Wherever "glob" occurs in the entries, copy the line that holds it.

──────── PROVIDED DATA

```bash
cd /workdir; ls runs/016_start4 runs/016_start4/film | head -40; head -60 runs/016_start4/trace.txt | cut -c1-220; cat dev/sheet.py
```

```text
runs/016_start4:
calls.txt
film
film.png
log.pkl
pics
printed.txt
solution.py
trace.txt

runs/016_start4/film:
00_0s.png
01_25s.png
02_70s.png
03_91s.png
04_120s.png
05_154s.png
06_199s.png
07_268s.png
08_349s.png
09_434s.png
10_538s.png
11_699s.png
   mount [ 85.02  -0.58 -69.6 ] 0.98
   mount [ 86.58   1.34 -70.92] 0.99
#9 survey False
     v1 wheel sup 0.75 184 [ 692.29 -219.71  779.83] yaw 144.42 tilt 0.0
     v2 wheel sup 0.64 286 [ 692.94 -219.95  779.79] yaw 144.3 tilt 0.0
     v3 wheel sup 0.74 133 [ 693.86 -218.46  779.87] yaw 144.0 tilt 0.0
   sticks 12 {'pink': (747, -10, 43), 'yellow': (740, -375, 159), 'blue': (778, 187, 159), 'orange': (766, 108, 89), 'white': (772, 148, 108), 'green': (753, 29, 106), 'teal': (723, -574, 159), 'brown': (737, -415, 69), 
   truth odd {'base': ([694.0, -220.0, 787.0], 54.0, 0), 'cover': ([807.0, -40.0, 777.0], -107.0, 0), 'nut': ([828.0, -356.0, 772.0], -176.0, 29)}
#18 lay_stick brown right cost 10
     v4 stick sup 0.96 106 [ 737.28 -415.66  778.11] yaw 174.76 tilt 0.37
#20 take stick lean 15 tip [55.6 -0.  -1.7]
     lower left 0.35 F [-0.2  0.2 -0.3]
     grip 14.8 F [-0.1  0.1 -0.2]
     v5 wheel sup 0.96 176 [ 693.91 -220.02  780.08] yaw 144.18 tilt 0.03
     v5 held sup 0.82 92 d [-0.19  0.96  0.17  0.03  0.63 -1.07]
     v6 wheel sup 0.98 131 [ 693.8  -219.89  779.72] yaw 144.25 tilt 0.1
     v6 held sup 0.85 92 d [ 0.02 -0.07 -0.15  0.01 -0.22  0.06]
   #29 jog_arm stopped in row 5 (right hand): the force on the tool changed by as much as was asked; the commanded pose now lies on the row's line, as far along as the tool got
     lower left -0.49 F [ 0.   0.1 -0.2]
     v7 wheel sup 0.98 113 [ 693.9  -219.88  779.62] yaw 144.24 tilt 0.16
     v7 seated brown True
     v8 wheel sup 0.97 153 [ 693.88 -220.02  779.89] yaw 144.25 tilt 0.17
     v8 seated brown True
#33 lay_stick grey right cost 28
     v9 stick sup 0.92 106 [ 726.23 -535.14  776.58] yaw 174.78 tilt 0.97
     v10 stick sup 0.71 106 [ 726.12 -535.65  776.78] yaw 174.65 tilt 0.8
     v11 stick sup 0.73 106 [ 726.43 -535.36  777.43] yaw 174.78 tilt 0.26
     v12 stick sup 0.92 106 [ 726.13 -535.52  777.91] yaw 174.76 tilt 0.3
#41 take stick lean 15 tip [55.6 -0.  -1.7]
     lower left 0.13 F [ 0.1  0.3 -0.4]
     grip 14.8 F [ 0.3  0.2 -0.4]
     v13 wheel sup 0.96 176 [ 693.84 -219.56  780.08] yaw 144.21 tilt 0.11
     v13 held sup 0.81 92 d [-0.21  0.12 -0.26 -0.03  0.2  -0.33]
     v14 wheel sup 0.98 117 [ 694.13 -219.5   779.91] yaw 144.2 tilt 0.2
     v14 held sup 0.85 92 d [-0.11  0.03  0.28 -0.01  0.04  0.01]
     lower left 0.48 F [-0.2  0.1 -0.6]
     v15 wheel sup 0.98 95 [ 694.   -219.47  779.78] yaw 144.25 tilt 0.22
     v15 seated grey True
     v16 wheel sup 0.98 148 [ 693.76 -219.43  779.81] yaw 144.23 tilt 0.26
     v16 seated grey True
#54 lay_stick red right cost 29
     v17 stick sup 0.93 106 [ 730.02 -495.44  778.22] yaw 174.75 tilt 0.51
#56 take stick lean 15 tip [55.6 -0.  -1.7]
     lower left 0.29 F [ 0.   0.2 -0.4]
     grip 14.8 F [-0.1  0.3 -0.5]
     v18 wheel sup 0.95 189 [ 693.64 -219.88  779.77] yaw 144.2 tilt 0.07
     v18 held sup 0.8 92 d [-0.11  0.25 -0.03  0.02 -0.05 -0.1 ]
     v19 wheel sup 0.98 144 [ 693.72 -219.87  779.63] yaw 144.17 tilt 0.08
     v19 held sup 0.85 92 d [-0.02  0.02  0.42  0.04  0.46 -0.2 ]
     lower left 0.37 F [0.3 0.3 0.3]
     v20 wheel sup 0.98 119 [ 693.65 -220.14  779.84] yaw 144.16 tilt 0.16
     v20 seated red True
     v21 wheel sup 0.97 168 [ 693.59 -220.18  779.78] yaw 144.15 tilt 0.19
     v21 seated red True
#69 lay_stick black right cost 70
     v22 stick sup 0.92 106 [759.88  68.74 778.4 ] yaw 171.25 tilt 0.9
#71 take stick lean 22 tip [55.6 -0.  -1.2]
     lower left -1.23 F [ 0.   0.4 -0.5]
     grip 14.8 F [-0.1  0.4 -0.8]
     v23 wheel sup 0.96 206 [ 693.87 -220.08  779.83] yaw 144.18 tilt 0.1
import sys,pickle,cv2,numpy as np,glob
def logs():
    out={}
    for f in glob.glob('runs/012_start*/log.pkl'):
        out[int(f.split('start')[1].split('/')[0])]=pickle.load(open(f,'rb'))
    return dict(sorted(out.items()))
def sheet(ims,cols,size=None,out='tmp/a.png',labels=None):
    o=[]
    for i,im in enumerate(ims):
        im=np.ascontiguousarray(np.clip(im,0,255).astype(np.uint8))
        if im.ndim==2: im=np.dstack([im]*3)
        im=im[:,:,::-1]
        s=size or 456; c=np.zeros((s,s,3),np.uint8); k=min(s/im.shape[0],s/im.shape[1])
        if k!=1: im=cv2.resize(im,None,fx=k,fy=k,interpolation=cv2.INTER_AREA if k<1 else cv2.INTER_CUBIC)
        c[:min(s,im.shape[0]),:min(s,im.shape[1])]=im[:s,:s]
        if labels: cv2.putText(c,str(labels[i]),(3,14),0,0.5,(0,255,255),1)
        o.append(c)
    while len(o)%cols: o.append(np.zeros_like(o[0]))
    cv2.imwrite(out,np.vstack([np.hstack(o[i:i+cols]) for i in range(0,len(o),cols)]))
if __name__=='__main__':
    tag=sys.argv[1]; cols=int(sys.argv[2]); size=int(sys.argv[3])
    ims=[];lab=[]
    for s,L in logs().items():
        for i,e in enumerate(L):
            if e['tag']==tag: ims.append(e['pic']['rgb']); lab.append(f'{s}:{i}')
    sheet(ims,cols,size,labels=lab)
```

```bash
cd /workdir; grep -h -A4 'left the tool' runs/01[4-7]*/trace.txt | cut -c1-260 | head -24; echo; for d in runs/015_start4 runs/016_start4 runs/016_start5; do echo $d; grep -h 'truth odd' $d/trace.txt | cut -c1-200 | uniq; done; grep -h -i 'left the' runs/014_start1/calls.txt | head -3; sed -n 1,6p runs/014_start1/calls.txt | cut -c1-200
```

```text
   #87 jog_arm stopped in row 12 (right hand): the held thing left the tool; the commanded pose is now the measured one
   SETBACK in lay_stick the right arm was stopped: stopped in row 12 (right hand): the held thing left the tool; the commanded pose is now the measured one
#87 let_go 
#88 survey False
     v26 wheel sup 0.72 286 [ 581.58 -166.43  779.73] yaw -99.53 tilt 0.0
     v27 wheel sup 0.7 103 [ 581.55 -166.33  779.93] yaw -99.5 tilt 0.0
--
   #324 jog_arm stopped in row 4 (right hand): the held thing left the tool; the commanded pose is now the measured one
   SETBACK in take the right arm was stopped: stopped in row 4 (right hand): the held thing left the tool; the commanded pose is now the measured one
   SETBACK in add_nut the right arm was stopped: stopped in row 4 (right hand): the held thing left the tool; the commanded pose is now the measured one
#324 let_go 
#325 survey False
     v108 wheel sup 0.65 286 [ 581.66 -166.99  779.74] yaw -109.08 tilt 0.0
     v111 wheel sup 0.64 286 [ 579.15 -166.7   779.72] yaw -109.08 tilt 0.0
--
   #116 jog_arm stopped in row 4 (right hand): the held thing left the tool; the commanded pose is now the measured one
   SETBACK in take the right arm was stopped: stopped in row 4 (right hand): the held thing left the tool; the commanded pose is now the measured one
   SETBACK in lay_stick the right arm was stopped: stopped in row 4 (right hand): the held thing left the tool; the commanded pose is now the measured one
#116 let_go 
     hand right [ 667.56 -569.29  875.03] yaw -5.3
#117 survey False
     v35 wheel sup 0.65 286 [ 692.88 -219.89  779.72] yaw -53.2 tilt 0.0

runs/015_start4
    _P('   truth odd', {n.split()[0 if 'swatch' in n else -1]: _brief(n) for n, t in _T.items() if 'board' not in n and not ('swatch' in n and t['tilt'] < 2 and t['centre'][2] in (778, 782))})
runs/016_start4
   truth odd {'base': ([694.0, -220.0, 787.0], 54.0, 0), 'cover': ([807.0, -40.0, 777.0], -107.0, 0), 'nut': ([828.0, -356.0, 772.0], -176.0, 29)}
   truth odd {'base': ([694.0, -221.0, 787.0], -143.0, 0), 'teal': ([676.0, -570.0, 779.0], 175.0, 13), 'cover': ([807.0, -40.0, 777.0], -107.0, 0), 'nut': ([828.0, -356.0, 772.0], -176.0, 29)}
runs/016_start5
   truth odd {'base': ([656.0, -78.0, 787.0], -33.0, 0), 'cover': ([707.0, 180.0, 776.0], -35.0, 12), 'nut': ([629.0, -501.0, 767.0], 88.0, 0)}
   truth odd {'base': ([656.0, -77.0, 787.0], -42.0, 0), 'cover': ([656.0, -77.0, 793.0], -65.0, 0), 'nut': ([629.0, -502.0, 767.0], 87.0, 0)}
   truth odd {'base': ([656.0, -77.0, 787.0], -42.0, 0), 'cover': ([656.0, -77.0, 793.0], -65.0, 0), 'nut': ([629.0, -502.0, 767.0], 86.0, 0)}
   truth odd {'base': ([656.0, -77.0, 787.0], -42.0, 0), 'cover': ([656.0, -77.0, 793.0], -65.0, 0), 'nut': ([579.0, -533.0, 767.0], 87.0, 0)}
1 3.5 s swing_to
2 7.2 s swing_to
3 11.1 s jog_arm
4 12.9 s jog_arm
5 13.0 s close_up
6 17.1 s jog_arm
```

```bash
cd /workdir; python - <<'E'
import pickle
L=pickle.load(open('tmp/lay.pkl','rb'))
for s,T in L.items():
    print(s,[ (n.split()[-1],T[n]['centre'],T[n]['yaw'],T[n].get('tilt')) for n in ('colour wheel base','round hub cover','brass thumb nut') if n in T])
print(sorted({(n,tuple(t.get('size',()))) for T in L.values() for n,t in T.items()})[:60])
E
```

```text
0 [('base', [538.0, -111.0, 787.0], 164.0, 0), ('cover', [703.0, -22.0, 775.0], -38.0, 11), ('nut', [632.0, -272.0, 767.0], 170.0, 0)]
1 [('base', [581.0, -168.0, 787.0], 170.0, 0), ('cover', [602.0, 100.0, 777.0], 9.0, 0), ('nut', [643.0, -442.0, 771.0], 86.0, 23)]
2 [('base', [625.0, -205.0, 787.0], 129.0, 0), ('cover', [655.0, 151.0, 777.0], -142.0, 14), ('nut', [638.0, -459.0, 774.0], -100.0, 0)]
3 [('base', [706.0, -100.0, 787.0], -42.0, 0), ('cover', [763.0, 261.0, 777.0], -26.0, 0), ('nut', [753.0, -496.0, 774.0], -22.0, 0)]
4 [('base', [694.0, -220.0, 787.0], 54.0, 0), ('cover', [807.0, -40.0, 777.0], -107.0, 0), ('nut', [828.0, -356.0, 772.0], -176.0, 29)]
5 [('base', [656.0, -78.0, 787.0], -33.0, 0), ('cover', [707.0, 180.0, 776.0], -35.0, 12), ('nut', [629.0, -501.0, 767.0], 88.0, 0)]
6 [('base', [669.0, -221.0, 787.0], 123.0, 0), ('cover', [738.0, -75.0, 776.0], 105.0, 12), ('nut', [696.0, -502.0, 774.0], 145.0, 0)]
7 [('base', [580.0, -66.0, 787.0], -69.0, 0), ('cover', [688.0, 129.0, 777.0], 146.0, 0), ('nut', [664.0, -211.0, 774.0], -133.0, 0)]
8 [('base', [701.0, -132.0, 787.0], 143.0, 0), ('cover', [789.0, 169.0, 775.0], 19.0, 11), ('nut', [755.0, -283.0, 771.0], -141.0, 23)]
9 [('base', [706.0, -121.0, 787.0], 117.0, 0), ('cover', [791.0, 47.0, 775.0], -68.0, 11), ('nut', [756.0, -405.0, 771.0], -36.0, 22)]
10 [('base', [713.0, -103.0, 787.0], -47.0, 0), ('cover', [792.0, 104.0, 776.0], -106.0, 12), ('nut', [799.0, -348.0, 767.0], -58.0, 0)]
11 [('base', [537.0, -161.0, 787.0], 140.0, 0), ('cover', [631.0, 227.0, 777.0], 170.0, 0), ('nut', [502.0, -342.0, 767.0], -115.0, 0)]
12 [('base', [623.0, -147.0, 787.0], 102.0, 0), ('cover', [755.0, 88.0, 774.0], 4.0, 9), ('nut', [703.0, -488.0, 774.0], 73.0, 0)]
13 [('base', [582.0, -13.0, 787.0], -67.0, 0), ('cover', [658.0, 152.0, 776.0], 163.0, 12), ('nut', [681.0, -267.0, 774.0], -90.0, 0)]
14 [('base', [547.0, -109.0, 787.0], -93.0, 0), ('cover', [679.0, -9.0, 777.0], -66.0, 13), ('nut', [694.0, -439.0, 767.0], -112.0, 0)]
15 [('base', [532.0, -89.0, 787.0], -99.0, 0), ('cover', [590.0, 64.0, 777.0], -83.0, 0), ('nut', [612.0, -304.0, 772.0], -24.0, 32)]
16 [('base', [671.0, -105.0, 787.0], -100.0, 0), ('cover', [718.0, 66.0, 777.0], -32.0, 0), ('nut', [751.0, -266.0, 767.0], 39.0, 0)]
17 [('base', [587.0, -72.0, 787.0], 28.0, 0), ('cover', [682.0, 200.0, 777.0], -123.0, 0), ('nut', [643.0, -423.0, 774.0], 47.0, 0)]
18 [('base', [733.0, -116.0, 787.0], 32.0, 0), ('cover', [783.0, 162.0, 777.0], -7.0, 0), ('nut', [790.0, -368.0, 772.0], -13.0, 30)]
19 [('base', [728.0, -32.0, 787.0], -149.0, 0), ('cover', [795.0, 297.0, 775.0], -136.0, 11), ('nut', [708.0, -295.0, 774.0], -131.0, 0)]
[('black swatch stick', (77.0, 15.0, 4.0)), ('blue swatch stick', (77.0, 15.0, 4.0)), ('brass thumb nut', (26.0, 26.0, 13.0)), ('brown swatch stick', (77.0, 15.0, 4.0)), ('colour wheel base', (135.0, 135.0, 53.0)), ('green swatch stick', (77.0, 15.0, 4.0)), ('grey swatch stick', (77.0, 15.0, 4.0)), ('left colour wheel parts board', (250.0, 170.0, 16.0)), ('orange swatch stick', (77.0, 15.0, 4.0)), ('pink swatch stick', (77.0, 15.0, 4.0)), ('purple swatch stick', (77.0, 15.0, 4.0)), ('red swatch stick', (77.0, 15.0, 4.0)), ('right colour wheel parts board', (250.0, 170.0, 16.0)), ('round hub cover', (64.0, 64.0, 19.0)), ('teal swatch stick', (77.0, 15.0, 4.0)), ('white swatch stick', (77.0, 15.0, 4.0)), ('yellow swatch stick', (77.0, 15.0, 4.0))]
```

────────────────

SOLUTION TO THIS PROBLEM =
import sys,pickle,cv2,numpy as np,glob
    for f in glob.glob('runs/012_start*/log.pkl'):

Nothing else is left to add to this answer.